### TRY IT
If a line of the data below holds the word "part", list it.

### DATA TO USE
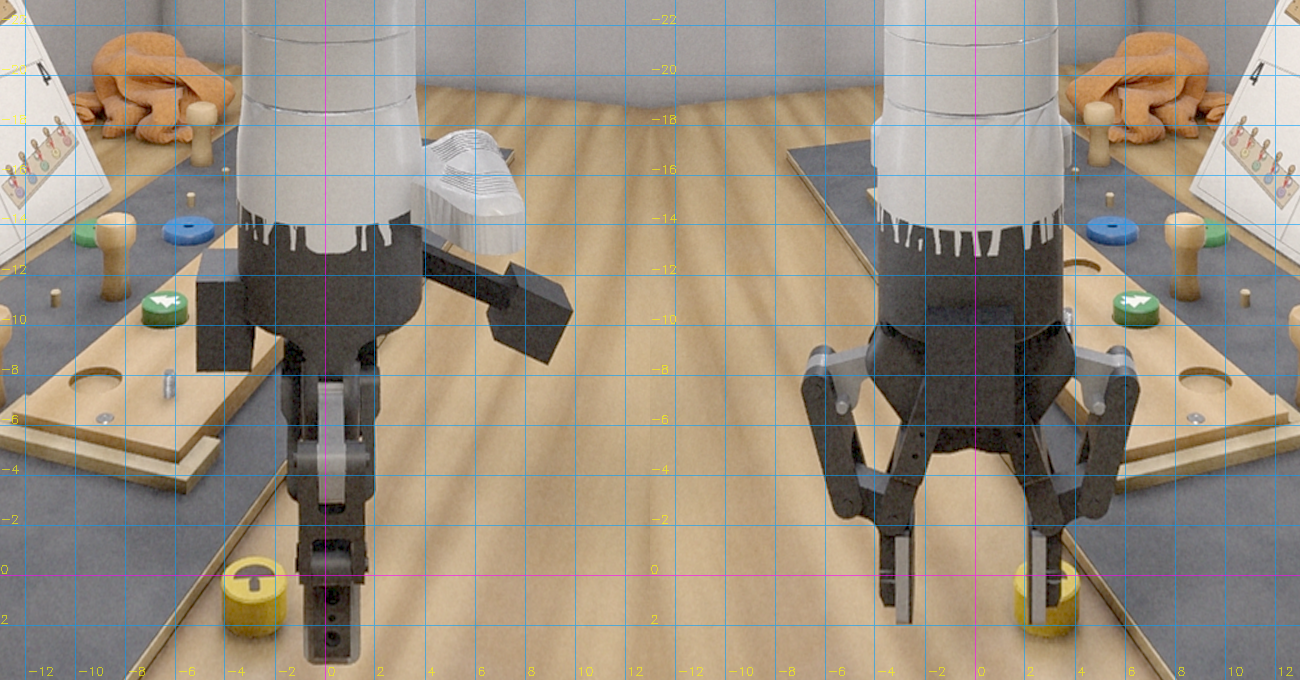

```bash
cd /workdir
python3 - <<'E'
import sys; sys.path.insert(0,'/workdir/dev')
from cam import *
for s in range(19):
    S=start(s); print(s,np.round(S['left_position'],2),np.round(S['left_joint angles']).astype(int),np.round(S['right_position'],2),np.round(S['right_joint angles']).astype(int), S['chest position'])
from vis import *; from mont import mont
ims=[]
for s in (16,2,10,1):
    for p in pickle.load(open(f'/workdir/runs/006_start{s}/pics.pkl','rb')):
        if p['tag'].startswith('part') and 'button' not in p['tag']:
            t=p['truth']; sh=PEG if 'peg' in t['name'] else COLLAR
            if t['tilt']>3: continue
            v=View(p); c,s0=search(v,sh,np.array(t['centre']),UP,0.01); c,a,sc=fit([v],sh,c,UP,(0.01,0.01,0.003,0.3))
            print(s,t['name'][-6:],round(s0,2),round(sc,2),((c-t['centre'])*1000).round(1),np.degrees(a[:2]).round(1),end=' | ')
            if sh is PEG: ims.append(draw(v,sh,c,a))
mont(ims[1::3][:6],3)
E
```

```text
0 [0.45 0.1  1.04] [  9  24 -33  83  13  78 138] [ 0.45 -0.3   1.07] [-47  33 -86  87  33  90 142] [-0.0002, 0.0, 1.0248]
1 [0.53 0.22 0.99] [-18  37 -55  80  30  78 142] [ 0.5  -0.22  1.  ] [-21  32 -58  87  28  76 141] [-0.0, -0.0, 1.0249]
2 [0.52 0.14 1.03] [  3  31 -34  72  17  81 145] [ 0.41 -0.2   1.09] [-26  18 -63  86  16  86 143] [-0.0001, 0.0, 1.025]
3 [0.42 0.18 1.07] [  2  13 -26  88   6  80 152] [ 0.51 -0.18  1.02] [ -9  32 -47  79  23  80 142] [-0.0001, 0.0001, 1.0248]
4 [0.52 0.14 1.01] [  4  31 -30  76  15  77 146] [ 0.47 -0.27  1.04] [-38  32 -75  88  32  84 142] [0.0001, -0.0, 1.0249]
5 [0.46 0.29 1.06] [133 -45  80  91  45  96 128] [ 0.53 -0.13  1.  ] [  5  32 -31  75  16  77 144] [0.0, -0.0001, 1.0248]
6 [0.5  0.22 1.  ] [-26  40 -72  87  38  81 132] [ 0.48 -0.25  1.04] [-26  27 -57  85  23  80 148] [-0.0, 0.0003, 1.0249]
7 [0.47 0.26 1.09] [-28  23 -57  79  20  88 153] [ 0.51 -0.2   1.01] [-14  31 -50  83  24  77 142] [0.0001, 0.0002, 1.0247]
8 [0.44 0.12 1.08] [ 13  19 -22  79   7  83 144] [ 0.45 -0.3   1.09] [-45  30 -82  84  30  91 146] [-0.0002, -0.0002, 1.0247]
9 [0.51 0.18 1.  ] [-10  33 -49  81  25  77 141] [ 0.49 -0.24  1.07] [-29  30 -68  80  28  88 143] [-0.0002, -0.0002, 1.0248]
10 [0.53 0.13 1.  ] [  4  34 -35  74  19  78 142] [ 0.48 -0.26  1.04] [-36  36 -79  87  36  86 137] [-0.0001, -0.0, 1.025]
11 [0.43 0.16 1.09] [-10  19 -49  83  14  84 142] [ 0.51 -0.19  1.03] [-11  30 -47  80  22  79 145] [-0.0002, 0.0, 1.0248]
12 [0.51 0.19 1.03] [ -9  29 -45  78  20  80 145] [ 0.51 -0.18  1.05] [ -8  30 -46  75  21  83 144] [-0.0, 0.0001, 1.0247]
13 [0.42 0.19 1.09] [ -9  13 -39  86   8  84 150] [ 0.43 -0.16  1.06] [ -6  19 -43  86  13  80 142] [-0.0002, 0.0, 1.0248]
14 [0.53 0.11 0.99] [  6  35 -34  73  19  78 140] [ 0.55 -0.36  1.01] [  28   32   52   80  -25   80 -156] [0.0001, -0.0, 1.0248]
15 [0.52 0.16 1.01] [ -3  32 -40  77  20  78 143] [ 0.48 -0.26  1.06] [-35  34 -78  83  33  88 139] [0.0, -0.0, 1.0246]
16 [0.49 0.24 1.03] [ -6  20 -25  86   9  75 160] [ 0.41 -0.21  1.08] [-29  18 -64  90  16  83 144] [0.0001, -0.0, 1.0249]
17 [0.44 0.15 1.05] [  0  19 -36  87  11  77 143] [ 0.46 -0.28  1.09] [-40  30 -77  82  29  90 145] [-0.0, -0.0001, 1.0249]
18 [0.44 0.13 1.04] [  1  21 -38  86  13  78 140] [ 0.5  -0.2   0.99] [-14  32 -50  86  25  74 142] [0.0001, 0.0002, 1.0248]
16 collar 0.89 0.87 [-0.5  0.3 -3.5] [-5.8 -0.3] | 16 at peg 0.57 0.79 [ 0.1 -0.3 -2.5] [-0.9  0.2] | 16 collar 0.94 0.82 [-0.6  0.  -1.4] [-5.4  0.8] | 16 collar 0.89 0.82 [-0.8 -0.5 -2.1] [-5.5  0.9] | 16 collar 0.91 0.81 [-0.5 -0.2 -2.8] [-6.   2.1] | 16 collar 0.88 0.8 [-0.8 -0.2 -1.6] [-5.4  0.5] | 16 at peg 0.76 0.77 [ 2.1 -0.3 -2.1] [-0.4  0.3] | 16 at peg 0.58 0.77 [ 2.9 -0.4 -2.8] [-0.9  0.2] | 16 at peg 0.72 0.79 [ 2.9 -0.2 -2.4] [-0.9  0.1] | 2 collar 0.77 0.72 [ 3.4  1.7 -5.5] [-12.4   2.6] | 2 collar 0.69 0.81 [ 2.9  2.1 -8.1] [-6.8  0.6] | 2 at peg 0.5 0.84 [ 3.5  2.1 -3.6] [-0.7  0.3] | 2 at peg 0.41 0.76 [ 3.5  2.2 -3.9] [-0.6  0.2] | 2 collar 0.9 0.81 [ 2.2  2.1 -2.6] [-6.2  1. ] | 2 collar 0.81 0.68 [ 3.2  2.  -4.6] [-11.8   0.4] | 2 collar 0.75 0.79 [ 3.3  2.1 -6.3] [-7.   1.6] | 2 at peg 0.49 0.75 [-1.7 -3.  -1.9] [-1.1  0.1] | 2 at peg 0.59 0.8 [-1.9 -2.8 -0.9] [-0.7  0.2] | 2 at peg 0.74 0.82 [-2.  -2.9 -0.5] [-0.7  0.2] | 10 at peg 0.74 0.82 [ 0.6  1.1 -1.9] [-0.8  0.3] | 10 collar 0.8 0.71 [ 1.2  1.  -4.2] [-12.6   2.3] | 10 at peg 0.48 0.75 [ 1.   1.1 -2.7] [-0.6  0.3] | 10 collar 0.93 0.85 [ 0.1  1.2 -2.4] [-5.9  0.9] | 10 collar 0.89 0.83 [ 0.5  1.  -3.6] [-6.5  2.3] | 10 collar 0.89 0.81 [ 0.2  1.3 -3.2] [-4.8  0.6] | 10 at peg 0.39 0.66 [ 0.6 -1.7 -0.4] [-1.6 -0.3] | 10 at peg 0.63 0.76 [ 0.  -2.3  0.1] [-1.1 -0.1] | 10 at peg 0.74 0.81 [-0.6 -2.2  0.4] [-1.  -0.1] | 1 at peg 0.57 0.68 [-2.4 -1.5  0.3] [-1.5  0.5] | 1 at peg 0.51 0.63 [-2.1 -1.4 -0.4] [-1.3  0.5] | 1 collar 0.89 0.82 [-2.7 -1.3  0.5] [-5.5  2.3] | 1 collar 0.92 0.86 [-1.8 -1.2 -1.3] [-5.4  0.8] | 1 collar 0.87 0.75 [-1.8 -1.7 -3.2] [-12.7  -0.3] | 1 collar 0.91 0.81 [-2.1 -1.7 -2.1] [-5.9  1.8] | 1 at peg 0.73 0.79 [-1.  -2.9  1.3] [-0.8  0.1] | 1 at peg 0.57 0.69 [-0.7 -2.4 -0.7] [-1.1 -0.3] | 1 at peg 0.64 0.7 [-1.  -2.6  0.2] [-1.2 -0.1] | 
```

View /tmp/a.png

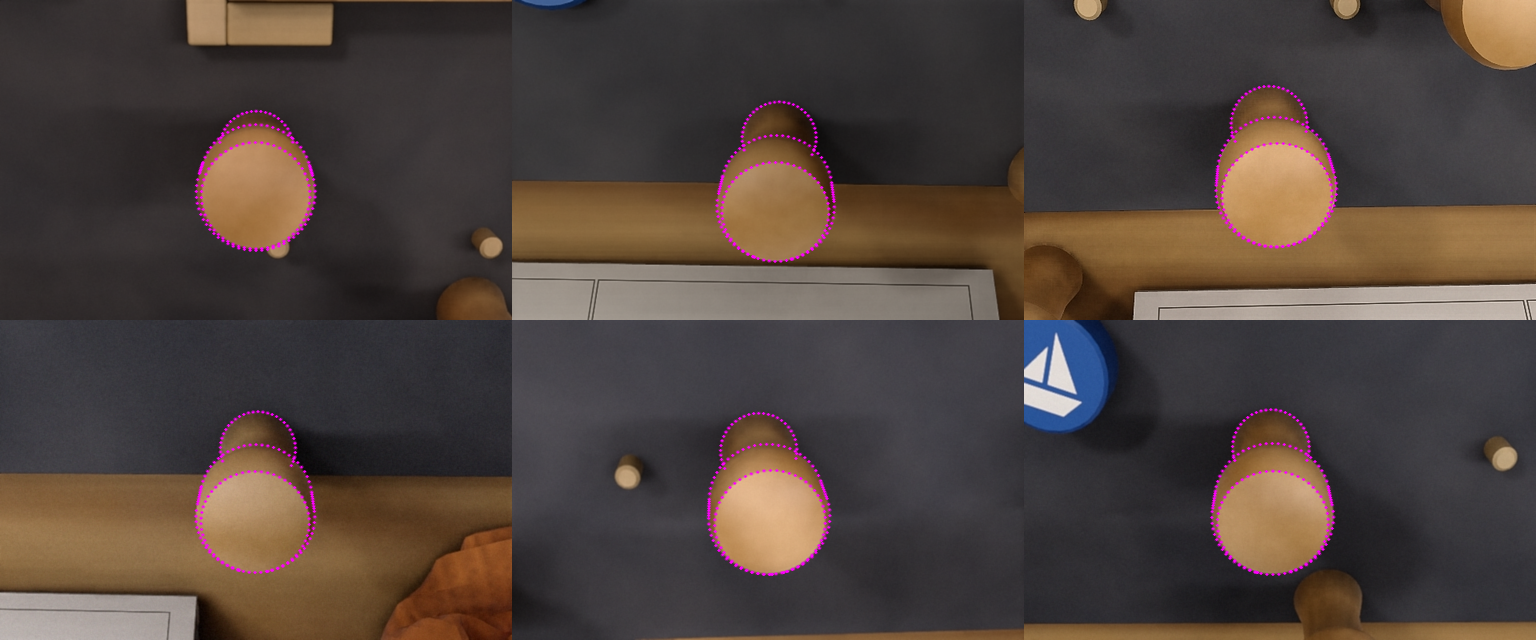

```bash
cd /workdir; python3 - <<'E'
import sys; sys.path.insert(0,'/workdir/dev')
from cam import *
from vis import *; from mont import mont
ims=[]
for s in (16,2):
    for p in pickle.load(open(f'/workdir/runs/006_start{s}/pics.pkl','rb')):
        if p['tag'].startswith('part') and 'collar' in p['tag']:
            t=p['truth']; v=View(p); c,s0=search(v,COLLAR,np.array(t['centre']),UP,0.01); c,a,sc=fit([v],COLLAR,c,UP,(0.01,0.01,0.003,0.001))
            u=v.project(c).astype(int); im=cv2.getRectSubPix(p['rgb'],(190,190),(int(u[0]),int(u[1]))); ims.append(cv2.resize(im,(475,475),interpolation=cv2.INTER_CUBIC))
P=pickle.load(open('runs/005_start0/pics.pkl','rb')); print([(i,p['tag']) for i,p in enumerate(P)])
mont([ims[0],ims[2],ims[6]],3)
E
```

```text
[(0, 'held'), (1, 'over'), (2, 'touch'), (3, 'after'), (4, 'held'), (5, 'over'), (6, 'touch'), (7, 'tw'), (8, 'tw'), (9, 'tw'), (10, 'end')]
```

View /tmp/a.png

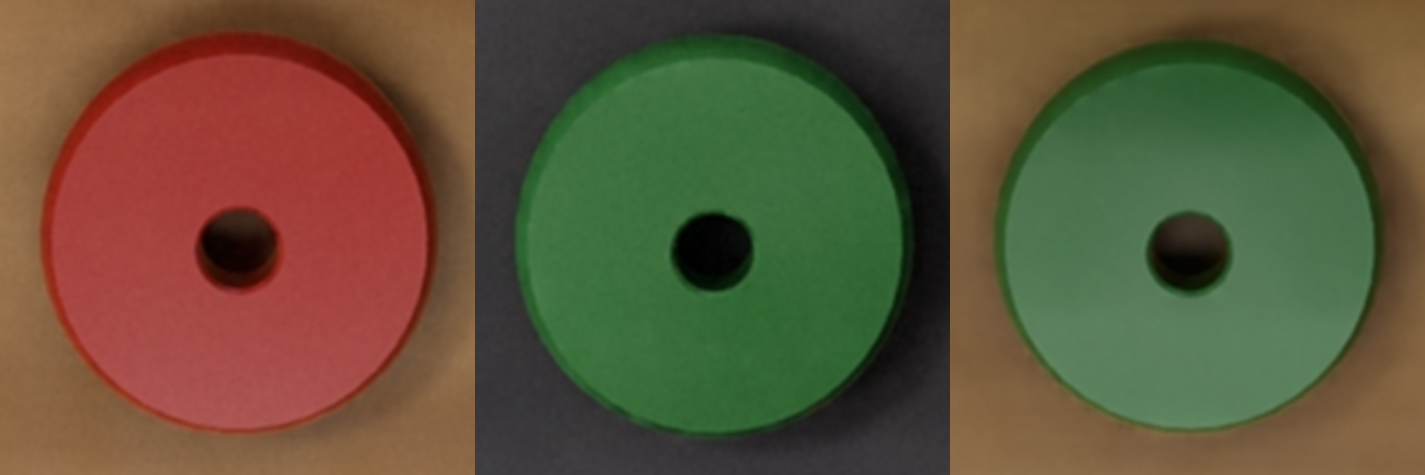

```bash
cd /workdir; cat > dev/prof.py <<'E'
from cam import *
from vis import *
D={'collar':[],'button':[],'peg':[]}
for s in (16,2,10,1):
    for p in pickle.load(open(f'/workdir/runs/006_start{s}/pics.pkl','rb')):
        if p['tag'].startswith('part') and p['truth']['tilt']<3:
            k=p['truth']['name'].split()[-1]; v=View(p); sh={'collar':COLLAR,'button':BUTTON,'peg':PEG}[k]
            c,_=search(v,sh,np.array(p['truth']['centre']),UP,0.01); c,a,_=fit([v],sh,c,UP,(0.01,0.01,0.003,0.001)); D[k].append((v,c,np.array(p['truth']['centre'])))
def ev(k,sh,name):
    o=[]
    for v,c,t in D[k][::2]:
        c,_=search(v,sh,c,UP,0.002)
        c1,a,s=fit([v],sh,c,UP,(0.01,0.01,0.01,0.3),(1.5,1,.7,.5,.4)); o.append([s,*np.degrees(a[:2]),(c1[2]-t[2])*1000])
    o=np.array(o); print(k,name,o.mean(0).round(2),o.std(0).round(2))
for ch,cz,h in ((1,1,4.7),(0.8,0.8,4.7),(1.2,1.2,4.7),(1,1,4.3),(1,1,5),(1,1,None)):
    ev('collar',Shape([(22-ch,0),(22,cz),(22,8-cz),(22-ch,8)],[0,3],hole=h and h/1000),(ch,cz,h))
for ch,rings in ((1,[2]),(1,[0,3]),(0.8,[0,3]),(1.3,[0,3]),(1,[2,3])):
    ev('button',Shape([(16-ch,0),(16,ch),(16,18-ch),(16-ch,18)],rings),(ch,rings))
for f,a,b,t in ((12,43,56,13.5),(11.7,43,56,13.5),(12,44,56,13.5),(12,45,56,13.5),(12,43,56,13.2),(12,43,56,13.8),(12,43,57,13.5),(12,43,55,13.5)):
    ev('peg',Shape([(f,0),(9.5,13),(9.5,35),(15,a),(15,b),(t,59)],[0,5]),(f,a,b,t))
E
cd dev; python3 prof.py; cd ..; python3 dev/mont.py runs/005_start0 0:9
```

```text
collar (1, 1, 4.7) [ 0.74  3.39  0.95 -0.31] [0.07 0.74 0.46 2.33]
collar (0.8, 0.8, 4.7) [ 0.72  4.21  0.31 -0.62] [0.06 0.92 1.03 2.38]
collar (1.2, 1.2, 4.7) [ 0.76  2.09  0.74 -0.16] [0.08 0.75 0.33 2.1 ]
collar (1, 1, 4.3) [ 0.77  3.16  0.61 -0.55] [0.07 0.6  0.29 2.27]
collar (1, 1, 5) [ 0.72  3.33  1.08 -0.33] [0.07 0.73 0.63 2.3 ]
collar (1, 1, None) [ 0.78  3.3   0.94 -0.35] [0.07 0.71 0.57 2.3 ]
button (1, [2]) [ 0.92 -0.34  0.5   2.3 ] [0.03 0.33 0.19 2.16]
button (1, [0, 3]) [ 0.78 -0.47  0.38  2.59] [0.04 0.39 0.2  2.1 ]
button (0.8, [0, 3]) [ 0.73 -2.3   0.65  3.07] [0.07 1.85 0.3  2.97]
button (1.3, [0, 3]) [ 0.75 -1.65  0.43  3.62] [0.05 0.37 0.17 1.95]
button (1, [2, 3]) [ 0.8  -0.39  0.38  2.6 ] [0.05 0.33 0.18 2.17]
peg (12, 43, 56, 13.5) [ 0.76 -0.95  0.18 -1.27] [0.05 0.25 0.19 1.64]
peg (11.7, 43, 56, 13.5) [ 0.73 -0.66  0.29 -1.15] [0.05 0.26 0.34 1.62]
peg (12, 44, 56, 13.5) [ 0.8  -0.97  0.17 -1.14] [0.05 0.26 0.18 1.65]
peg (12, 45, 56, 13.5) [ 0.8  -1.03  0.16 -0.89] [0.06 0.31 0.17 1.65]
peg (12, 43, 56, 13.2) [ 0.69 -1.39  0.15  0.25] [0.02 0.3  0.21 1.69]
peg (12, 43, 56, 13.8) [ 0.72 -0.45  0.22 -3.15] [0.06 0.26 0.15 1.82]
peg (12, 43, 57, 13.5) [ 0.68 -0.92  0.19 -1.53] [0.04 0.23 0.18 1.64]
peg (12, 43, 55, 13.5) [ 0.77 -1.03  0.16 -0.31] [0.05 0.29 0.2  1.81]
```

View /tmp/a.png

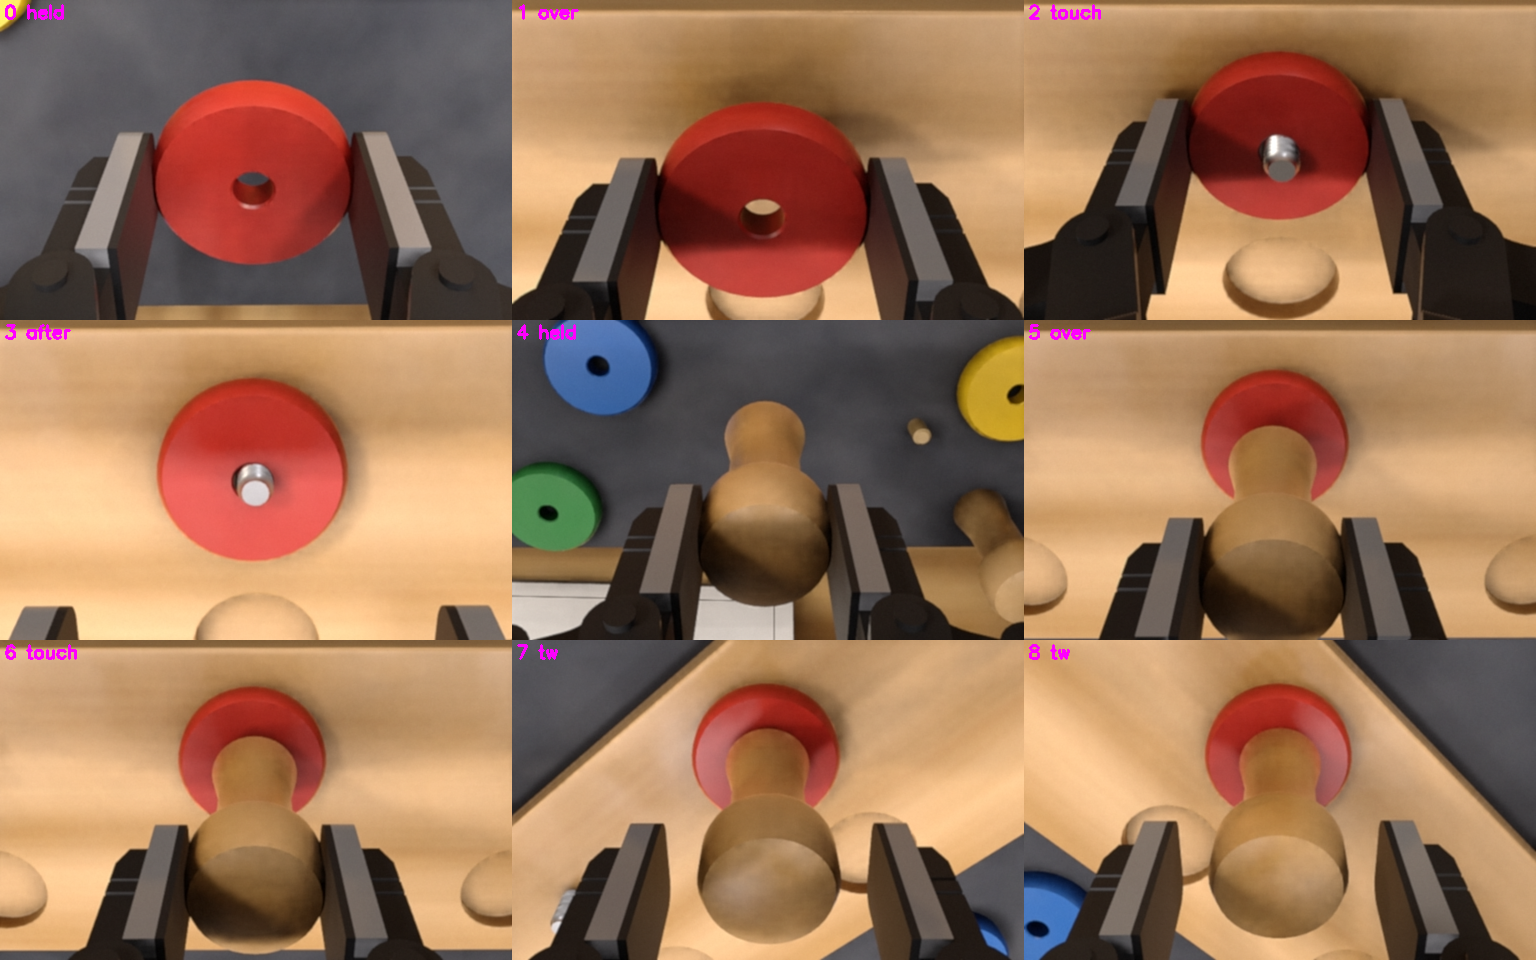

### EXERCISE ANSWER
        if p['tag'].startswith('part') and 'button' not in p['tag']:
        if p['tag'].startswith('part') and 'collar' in p['tag']:
        if p['tag'].startswith('part') and p['truth']['tilt']<3:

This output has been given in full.